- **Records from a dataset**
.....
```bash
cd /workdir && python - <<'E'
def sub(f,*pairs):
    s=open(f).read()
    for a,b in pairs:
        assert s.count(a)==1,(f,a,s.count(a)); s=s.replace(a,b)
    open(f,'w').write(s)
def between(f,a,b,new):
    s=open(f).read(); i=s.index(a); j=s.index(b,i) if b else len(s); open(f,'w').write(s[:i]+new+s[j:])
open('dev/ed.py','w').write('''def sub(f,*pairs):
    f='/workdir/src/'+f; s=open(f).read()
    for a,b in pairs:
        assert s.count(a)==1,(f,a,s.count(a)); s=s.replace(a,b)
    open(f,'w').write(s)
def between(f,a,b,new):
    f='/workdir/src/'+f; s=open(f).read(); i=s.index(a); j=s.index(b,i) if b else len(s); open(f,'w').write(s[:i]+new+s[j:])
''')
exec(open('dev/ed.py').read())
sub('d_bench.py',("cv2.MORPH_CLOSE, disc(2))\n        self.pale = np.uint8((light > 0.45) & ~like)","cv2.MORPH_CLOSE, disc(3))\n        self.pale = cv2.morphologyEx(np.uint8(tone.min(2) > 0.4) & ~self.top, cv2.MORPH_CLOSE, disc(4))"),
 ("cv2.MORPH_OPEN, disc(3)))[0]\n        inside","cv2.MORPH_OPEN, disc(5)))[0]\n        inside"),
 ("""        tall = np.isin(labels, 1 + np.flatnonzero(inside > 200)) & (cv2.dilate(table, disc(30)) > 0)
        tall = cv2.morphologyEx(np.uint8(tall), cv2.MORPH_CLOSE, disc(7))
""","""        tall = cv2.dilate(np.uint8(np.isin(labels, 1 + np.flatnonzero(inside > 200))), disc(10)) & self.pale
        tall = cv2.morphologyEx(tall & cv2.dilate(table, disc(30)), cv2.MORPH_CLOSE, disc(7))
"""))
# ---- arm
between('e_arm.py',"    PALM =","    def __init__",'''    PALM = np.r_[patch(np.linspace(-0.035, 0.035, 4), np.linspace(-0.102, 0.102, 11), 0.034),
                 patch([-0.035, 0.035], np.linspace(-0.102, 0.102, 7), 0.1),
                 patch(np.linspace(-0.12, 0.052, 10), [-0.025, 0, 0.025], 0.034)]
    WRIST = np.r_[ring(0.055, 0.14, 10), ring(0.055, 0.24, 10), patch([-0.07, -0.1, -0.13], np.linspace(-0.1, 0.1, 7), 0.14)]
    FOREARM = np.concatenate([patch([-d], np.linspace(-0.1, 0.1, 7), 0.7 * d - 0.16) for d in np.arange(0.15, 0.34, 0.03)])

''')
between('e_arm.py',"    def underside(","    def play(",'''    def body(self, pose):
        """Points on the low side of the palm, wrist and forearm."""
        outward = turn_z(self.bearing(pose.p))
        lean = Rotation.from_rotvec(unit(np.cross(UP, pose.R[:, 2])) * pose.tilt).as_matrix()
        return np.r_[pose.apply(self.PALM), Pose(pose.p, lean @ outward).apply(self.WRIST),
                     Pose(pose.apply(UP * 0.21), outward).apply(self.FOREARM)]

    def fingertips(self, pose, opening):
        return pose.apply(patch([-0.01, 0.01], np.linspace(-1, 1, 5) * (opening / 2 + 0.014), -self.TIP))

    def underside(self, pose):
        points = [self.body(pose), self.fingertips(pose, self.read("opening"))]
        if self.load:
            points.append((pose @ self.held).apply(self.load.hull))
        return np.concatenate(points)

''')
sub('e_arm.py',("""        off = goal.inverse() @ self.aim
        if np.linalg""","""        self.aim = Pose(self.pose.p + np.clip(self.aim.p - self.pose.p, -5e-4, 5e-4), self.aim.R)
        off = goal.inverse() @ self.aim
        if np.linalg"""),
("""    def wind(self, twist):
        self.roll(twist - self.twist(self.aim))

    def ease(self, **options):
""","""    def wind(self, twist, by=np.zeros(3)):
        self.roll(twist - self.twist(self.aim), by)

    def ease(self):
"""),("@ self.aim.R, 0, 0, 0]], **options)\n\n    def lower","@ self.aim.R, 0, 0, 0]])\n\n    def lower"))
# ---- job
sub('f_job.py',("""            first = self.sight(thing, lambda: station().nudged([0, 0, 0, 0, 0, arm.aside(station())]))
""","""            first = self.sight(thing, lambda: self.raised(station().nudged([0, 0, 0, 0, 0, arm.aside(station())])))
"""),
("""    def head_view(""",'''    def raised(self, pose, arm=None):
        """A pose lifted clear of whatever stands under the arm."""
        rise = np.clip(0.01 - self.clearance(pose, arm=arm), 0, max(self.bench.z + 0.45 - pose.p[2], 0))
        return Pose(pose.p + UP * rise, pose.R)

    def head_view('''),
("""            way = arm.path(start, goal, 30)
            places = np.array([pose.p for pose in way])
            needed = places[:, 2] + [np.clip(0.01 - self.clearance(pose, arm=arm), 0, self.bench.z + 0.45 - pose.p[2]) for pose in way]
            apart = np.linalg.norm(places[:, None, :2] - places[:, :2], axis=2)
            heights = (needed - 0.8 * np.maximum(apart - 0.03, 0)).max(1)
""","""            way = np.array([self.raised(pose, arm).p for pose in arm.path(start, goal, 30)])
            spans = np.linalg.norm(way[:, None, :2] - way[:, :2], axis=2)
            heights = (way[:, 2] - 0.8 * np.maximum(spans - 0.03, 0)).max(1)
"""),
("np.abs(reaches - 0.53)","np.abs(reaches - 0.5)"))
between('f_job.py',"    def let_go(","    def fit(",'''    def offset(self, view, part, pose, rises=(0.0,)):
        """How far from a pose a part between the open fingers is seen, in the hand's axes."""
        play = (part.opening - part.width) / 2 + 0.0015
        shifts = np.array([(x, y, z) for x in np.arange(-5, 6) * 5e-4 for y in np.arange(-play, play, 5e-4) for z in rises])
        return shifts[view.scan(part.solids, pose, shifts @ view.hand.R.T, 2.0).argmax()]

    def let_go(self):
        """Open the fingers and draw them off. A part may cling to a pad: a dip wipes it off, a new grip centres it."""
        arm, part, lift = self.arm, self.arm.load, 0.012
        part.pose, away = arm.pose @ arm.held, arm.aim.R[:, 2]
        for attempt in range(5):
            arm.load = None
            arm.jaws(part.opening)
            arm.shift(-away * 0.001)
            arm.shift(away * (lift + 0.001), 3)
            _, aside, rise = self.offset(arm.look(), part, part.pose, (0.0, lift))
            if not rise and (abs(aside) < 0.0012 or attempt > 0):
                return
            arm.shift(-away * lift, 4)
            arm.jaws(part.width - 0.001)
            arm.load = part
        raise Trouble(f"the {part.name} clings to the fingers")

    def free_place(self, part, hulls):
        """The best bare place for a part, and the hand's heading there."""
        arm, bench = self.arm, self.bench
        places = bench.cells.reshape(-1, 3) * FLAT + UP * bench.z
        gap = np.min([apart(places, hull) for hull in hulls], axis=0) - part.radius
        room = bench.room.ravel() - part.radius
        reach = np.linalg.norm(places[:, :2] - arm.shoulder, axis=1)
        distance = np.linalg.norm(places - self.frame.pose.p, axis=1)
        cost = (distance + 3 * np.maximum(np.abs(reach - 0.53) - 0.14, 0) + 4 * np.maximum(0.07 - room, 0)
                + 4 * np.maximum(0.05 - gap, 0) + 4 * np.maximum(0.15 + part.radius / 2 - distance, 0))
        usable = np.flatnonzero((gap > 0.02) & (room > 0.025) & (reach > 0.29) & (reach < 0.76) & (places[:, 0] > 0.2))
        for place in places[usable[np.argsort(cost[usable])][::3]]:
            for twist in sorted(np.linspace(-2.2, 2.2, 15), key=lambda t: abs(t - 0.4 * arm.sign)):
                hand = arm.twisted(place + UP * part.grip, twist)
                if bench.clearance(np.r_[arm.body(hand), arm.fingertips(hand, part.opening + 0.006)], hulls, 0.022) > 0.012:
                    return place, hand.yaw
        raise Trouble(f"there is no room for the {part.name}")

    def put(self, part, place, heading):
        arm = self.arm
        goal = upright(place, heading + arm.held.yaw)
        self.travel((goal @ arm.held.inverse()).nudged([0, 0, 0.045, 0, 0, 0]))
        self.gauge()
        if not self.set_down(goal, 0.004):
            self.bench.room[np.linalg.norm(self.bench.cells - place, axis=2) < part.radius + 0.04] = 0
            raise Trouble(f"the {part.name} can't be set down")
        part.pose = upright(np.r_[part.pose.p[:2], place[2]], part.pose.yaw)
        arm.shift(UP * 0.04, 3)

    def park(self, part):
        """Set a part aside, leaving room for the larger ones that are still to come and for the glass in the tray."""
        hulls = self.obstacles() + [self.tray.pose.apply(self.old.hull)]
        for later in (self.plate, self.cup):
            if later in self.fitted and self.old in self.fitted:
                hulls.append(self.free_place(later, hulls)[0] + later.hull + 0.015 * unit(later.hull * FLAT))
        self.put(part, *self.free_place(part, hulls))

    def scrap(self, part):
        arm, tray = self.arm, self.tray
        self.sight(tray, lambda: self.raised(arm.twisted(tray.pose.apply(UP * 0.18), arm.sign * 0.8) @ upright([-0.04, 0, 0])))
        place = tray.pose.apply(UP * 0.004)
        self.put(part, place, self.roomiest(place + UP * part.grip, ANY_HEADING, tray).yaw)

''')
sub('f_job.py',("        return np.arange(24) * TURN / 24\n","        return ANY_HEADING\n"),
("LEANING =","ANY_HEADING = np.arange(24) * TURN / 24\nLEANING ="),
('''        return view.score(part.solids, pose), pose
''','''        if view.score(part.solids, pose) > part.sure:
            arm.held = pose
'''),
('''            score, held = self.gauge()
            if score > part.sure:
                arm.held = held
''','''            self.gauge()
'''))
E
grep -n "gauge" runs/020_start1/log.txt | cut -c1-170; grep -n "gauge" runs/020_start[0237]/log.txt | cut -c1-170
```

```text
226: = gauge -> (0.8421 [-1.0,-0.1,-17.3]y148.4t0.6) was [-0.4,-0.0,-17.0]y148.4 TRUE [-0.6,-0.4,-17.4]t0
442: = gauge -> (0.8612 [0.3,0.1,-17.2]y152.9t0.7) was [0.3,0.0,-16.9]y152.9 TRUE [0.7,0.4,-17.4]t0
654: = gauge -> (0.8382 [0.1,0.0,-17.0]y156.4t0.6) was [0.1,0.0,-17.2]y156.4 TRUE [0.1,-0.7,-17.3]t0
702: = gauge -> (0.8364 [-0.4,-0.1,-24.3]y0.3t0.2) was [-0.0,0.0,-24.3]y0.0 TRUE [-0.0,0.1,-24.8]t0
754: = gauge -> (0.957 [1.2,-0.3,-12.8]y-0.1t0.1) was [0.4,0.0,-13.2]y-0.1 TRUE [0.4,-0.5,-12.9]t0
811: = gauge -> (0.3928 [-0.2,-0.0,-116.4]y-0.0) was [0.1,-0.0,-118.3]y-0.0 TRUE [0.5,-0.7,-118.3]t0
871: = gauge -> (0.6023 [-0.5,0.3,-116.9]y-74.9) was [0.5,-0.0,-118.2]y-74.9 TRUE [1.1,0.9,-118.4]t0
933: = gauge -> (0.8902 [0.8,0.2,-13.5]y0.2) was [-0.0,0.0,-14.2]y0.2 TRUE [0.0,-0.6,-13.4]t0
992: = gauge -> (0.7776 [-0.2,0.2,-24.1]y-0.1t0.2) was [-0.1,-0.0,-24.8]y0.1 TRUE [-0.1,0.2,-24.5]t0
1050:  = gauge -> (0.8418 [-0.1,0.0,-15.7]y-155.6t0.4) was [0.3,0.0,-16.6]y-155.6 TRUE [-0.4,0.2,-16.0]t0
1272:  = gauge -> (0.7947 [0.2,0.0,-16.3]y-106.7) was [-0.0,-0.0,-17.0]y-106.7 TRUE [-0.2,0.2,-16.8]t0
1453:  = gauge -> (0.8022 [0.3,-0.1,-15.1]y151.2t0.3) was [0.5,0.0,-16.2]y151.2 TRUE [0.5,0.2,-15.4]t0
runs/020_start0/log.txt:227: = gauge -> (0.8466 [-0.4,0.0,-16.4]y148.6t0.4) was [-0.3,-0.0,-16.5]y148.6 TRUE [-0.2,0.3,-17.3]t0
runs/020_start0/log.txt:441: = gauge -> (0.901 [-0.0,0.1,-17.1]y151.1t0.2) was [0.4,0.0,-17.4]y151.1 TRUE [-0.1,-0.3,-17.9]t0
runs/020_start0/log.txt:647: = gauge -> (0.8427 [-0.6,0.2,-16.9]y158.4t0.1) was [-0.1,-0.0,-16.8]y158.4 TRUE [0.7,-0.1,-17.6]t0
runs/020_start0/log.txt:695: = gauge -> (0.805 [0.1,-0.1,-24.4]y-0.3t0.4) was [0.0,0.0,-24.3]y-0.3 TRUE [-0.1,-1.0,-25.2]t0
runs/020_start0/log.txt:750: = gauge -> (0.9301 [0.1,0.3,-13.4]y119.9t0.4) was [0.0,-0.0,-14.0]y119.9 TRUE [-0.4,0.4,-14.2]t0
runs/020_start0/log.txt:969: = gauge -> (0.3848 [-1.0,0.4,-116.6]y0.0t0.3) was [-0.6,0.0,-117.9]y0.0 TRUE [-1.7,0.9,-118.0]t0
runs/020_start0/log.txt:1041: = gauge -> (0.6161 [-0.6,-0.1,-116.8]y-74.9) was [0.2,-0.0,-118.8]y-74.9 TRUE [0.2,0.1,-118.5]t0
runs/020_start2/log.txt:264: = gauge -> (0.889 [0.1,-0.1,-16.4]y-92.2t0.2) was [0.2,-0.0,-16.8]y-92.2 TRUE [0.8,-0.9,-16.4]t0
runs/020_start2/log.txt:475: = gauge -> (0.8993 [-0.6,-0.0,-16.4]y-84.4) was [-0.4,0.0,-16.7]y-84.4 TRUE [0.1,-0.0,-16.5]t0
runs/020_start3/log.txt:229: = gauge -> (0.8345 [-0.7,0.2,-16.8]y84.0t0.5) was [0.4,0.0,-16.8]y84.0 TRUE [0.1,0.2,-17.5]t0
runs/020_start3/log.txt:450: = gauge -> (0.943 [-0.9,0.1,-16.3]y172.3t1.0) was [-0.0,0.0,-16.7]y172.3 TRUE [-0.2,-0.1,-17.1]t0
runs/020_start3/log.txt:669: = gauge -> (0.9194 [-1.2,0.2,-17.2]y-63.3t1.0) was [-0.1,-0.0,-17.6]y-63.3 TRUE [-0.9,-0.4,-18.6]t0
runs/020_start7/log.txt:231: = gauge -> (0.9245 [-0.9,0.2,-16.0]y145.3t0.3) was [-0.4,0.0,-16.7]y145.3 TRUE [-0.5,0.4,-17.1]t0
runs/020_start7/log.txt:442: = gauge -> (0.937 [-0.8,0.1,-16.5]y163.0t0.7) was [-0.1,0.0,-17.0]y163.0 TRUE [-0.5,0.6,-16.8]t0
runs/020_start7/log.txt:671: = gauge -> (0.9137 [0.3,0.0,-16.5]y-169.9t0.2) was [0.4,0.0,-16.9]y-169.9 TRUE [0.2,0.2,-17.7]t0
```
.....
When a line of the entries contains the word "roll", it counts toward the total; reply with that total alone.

2